= Scalable Reliable Multicast =

Metwork protocol ramework

A Scalable Reliable Multicast protocol is a reliable multicast framework for lightweight sessions and application-level framing. The algorithms of this framework are efficient, robust, and scale well to both very large networks and very large sessions. Wb, the distributed whiteboard tool designed and implemented by McCanne and Jacobson, is the first application based on the Scalable Reliable Multicast framework.

==Overview==
Scalable Reliable Multicast is heavily based on the group delivery model that is the centerpiece of the IP multicast protocol. It attempts to follow the core design principles of transmission control protocol/Internet protocol (TCP/IP). It requires only the basic IP delivery model with possible duplication and reordering of packets and builds reliability on an end-to-end basis. The algorithms in Scalable Reliable Multicast dynamically adjust their control parameters based on the observed performance within a session like transmission control protocol adaptively setting timers or congestion control windows.

==Components==
It has three major components, multicast, reliability and scalability.

===Multicast===
It provides an efficient means to transmit data to multiple parties.
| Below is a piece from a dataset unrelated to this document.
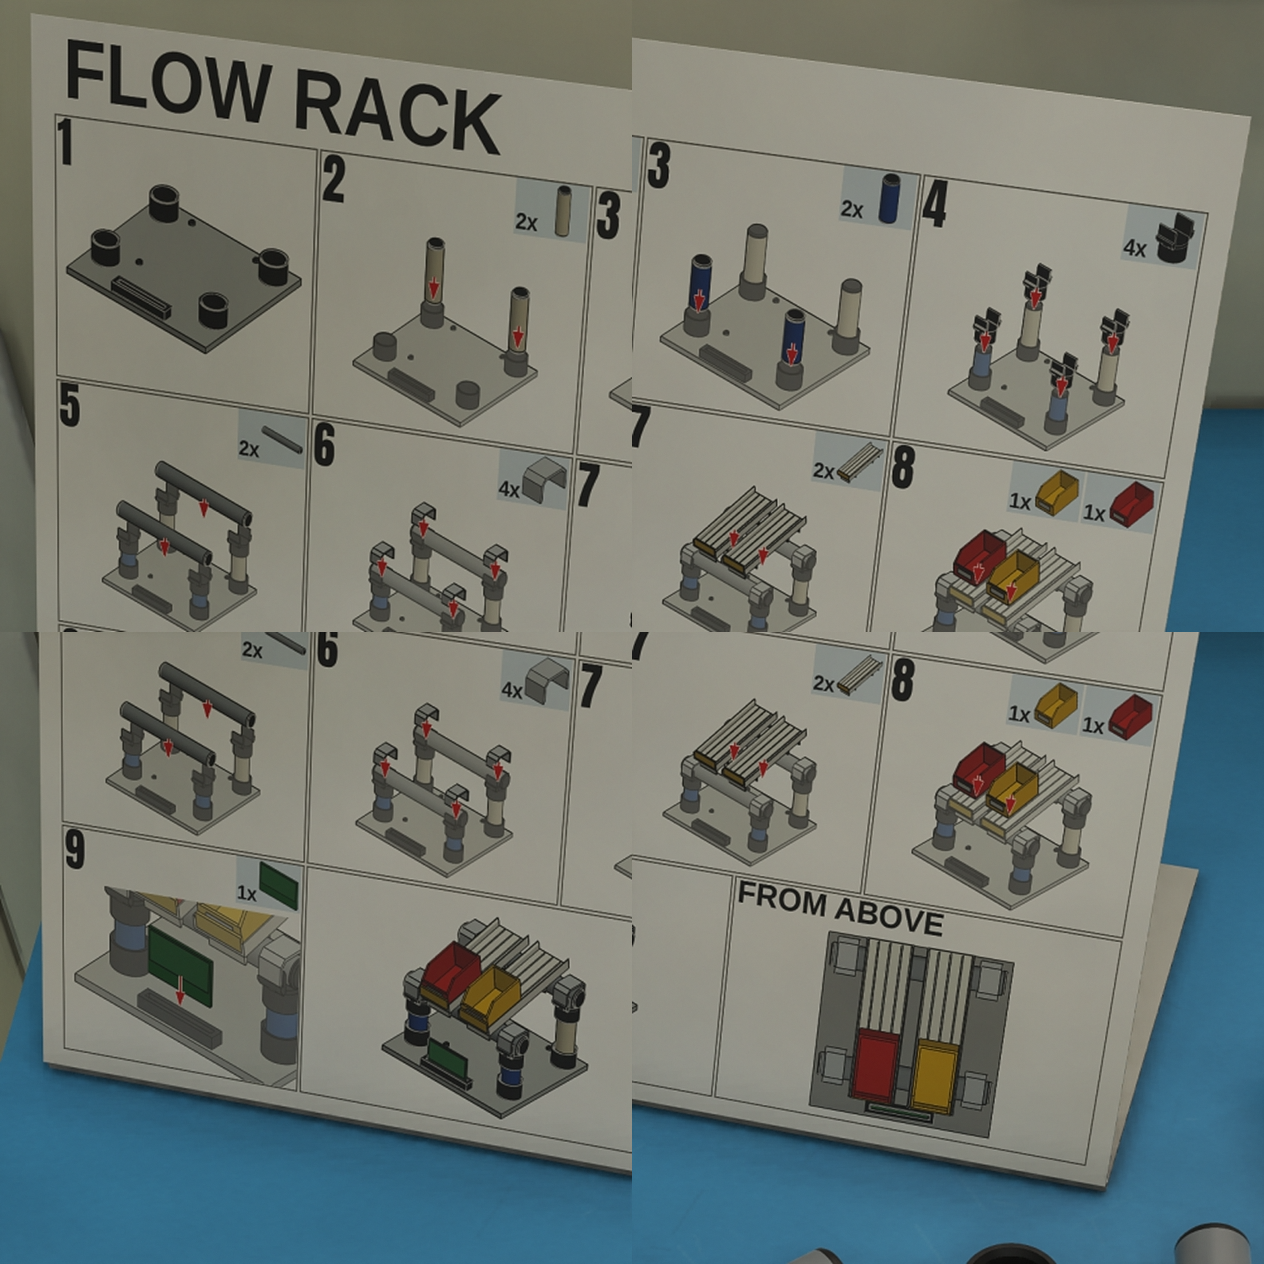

A single copy of the packet travels down any given network link, and is duplicated at network branch points.

===Reliability===
It is based on loss detection and re-transmission policy. Since sender-oriented reliability may lead to ACK implosion, it uses receiver-based reliability. It does not focus on any particular delivery order.

===Scalability===
This is an issue in many reliable multicast protocols because of state explosion and message implosion effect. Scalable Reliable Multicast uses various approaches like polling, hierarchy, suppression, etc, to achieve scalability.